There's popular Chinese Internet slang that goes "no do no die", which means if you look for trouble then you're definitely in trouble.
This is especially true in competitive programming. It's best to keep solutions simple.
Yeah, I try to do it. Unfortunately, I don't succeed always and that's one of the reasons I fail contests sometimes.
But when it's needed to change elements of an array and calculate sums of its segments the last thing you think about is naive partial sums.)
Click Zan!
Я решал А с помощью n сортировок (сортируем все числа, которые идут вместе с 1<=i<=n числом, берём медиану и пересчитываем значение). Возможно даже зайдет.
Как решали B?
B, по-моему, проще A. По крайней мере, думать надо меньше.
Будем, например, для каждой строки и столбца хранить массив частичных сумм, дабы быстро считать суммы на отрезке.
Первый тип запросов обрабатывается за O(N + M) на запрос тривиально.
Второй делаем так:
Находим длину максимального отрезка из единиц слева и справа от клетки. Потом идем вверх и на каждом шаге сначала обновляем эти длины, а потом релаксируем ответ исходя из них. После этого повторяем то же самое вправо, вниз и влево.
Это вкратце.
Я пытался делать то же самое, только считая длины деревом Фенвика. TL.
На самом деле во время раунда я тоже послал Фенвика (коммент чуть выше) и, хотя оно прошло претесты, наверняка тоже будет TL. Эх..
Можно обойтись одномерным деревом, т.к. при сдвиге указателей можно считать сумму на прямоугольниках размера 1*A или A*1.
Можно решать вообще без деревьев и префиксных сумм, просто будем для каждой ячейки хранить позицию ближайшего нолика с каждой стороны :) Пересчет на запрос будет за 4 * N.
с set-ом зашло за 500мс
How to solve D?
network flow
I'd appreciate some more detailed explanation.
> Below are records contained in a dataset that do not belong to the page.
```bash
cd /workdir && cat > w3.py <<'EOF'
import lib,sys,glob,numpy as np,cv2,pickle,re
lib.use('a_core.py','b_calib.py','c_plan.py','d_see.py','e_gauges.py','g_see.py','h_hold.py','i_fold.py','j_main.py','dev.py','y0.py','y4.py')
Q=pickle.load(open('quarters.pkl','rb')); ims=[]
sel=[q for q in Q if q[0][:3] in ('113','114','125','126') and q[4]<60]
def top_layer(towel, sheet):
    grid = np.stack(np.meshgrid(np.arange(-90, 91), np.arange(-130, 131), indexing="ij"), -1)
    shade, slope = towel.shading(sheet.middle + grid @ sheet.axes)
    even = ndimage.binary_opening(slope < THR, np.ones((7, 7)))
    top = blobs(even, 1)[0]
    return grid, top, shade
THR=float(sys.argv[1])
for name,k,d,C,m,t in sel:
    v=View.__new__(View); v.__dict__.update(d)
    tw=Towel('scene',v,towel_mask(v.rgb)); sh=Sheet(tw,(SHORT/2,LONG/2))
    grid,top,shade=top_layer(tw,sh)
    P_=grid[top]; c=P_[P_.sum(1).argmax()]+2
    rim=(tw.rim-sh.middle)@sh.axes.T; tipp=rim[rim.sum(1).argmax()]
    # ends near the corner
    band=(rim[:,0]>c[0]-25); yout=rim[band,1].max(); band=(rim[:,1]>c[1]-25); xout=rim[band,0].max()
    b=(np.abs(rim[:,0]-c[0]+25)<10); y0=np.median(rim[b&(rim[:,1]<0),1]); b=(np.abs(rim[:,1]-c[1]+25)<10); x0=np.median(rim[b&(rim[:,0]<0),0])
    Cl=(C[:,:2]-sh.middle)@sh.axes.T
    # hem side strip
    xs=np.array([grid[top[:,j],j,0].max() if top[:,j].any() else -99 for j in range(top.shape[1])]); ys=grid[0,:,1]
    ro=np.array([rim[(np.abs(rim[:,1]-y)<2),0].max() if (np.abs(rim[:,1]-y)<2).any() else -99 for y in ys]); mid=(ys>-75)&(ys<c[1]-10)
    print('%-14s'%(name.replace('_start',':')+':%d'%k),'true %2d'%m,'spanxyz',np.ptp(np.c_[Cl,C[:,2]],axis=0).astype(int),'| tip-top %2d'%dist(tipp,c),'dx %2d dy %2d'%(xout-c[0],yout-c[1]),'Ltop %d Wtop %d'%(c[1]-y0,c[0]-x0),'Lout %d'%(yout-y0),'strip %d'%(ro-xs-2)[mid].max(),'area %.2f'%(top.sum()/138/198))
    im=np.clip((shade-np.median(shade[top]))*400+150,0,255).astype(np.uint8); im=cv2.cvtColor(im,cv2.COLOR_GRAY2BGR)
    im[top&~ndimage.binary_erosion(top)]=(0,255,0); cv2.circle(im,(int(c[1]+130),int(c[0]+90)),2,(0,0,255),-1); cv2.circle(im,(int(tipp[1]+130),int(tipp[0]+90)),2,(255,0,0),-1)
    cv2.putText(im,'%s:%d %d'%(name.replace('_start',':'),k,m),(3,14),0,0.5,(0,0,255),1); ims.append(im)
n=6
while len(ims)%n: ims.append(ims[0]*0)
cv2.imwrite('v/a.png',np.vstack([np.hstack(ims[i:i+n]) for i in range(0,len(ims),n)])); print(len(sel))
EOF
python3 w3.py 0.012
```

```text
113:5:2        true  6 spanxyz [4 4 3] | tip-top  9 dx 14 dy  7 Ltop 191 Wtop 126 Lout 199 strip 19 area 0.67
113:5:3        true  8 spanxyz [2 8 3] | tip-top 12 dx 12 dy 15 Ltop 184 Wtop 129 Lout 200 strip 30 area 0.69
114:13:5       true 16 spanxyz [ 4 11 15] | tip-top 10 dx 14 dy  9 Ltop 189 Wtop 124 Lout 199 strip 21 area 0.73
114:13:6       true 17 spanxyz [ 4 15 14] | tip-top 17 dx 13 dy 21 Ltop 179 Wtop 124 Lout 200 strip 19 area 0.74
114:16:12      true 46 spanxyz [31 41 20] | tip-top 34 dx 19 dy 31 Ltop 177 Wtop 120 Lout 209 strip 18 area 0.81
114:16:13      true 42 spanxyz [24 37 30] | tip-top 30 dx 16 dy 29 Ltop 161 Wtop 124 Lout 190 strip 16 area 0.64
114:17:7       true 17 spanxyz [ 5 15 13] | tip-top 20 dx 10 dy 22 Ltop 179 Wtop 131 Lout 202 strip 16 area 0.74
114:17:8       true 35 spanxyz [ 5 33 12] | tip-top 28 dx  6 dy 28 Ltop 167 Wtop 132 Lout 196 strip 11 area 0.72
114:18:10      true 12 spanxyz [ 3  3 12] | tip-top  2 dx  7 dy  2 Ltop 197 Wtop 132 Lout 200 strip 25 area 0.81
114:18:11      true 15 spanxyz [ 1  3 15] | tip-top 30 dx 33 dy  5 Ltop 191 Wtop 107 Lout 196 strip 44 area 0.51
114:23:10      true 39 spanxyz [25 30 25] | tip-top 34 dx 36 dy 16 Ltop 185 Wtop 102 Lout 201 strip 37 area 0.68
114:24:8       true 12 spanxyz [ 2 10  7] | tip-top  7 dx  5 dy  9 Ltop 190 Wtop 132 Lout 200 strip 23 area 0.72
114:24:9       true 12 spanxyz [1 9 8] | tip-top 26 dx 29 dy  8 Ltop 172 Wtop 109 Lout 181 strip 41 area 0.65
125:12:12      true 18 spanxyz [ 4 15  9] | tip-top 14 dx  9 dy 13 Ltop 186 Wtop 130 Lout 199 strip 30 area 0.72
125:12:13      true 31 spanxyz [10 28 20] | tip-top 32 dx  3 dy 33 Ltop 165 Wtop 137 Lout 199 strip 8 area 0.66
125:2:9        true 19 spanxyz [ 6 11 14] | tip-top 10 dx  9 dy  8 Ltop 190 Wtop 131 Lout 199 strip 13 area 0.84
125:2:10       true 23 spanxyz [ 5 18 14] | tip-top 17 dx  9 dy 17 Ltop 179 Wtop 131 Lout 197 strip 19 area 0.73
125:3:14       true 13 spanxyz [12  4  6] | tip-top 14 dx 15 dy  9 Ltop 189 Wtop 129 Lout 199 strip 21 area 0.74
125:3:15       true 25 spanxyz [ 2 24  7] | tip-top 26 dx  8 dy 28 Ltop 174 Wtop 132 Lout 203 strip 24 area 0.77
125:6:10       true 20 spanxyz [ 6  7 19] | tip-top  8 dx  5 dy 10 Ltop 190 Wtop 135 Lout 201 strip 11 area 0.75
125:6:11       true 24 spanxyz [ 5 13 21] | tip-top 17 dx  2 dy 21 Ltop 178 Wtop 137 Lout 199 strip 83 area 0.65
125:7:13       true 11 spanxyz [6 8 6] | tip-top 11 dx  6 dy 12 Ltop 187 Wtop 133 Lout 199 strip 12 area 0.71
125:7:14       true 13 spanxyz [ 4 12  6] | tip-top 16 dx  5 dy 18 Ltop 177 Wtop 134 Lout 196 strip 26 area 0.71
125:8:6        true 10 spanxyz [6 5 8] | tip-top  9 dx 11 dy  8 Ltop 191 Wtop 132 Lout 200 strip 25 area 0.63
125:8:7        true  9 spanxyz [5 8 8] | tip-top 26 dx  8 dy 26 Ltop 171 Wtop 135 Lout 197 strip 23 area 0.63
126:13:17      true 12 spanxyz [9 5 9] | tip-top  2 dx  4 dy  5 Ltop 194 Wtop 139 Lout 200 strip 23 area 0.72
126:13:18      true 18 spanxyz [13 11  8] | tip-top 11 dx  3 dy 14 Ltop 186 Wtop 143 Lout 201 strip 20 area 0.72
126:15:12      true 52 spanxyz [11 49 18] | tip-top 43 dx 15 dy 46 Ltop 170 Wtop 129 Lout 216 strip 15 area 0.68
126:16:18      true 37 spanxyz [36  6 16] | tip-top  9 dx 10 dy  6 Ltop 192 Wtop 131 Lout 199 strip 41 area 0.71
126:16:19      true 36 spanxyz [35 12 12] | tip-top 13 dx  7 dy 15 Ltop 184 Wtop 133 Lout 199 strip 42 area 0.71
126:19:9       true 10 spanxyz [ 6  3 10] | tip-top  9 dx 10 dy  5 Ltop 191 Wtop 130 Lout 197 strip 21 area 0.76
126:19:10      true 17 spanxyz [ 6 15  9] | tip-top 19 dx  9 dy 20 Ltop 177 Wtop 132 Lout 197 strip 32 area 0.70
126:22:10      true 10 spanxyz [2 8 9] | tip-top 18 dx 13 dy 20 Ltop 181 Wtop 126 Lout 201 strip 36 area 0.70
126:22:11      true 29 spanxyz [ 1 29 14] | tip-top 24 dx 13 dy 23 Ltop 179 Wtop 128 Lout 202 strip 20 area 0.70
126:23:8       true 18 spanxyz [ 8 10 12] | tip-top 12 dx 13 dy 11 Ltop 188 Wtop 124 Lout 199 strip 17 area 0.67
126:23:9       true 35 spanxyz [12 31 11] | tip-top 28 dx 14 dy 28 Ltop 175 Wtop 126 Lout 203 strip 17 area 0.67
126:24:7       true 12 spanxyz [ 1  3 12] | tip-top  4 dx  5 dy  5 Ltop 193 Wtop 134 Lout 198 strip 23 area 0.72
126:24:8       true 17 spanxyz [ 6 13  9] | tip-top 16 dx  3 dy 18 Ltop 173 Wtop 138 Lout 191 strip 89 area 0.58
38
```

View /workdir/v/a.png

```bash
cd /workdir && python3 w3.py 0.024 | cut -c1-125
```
Wait for the Editorial, we will write it there
OMG, I haven't read D during the contest, but now I find it is nearly same with FoxAndCity(DIV1-Hard in SRM590), which was created by me.
You can read the editorial of that task here to find how the graph looks like.
These two problems share a common idea, but I think yours is much harder and more challenging :)
pending system testing ................
Great questions! But super tough! I, for one, am looking forward to the editorial ;)
For the first time, I have to write a test generator for B to make sure that it won't get TLE.
Locked my problem too late, only to find 12 hacked solutions on Div 2 Problem A. What is the highest number of hacks for that problem? Any idea?
I'm sure I'm one of the people with 12 hacks. Not sure whether that's the highest.
At the end of the contest I felt that this contest must not be a usual contest.
When I see the home page I see Chinese writers.
I get the reason ... :)
awesome set of questions... if possible anyone plz explain the approach of Div2-C
http://codeforces.com/contest/433/submission/6692939 Arrays.sort? А что там внутри??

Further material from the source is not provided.